The BuyPhone: Why the iPhone App is not the New Second Life, so Stop Asking.

Good lord, have we had a lot of requests for iPhone Apps lately.
And who can blame these companies? With the iPhone fast becoming one of the most prolific and exciting new developments in mobile computing, with the App Store seeing stratospheric download rates and profits, who wouldn’t want a piece of the action? If you’ve got a brand, you need an iPhone App.
Except, really, you don’t.
Toby summed it up nicely yesterday:
“We need an iPhone App!” “OK, what problem does it solve?” “The fact that we don’t have an iPhone App!”
Companies are poised to try to crown the iPhone App as the new killer ad platform, following such illustrious benchmarks as the Facebook App, the SecondLife Location, the MySpace Profile, The Social Network, and the MiniSite (shudder). And, truth be told, we’ve been there for most of those milestones, some famously so.
But the iPhone App is a different animal, and those companies who are coming to us for one are finding us hesitant.
Coming from a Product Design background, this makes perfect sense to me. Product Design and Advertising are, after all, two ends of the same spectrum. While Product Design seeks to create a solution to an existing problem, Advertising looks to create a problem that the Product solves. They complement each other, sometimes justify the other’s existence; ergo, if the problem the Product solves is universal enough, Advertising is minimally needed. If, however, you didn’t know you needed the Product in the first place, Advertising must step up and convince you of the problem you weren’t even aware of.

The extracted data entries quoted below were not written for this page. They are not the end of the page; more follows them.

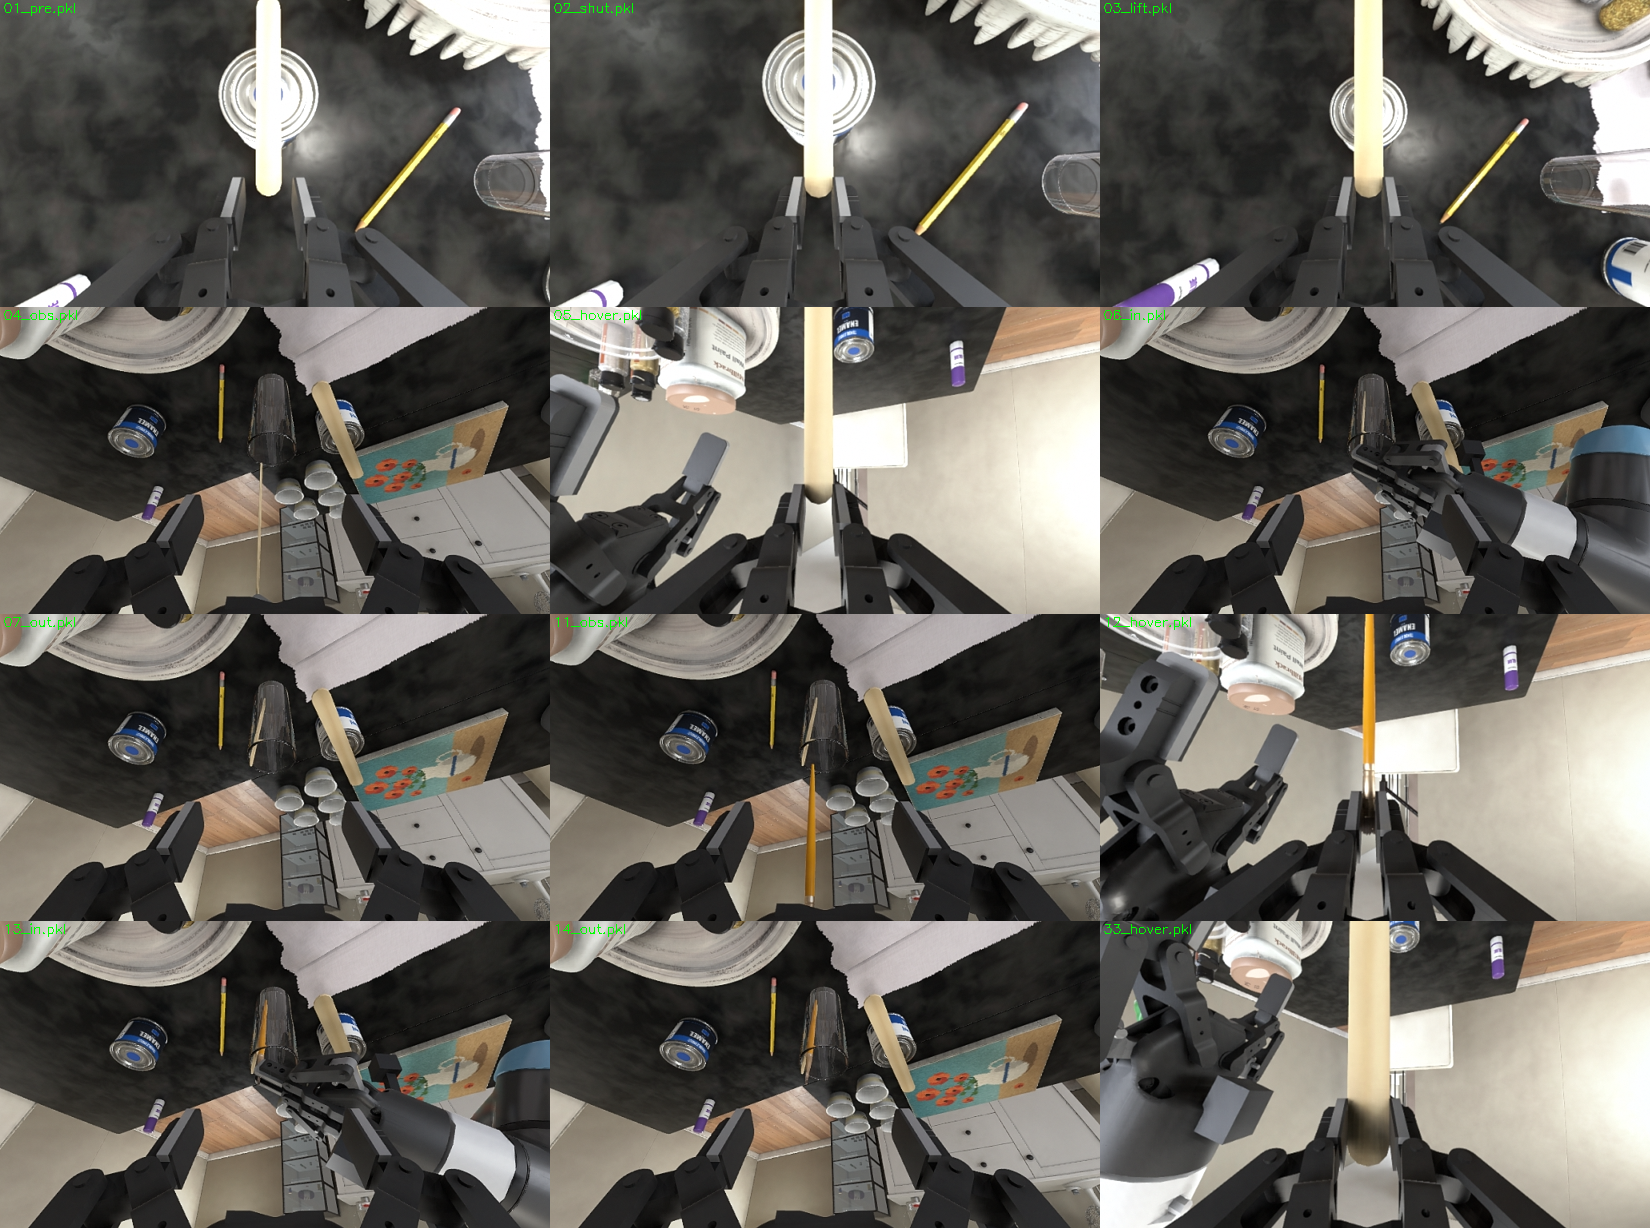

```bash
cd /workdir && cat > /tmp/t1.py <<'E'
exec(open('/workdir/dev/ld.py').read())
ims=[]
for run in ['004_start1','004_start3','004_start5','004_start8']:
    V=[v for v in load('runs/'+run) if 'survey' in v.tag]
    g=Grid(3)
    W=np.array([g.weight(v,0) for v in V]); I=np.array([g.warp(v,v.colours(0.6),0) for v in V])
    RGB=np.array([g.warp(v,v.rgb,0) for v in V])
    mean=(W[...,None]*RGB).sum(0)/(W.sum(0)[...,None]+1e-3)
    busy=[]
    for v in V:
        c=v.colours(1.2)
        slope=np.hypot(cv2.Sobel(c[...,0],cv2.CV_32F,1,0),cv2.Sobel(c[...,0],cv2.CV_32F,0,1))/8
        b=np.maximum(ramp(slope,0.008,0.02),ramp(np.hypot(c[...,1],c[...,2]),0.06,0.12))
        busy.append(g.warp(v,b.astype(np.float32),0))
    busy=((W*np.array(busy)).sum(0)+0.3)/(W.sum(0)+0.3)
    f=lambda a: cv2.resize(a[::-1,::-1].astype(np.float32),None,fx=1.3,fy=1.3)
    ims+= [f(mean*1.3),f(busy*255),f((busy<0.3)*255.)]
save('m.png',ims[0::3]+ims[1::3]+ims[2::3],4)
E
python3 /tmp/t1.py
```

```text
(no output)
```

So, how does this relate to iPhone Apps? Simply put, an application is not Advertising, it’s a Product. It must solve a problem, it must be Useful and Valuable, or else it will fail and the Brand that created it will be culpable.
And we’re not just talking about perception. Applications created for the iPhone must subscribe to a strict HIG, and if they do not, the designer is responsible and liable. Most likely, your App will just be pulled, but as the worst you could face a lawsuit.
So, if you’re going to ask us to make you an iPhone App, be prepared to answer the following points (as succinctly put by Toby):
  1. If the features of the App are not Device specific, you don’t need an iPhone App, you need an iPhone-compatible Mobile Site.
  2. If the features of your App ARE Device-specific, they should be used according to HIG and only when the concept forces it.
  3. Every app is a commitment and needs to be important, provide utility, and solve a problem.
  4. If you treat iPhone apps as feathers in your cap or add-ons “just because”, you just plain don’t GET the device and its role in users’ lives.
All said, if you come to us needing an iPhone App “just because”, we will likely be able to come up with a concept that works for your brand that solves a problem. We’re big iPhone users and fans of Branded Utility here, and there are myriad things the iPhone could do that it doesn’t do yet, and if one of those ideas fits with what you want your brand to be, well then, we’re in business.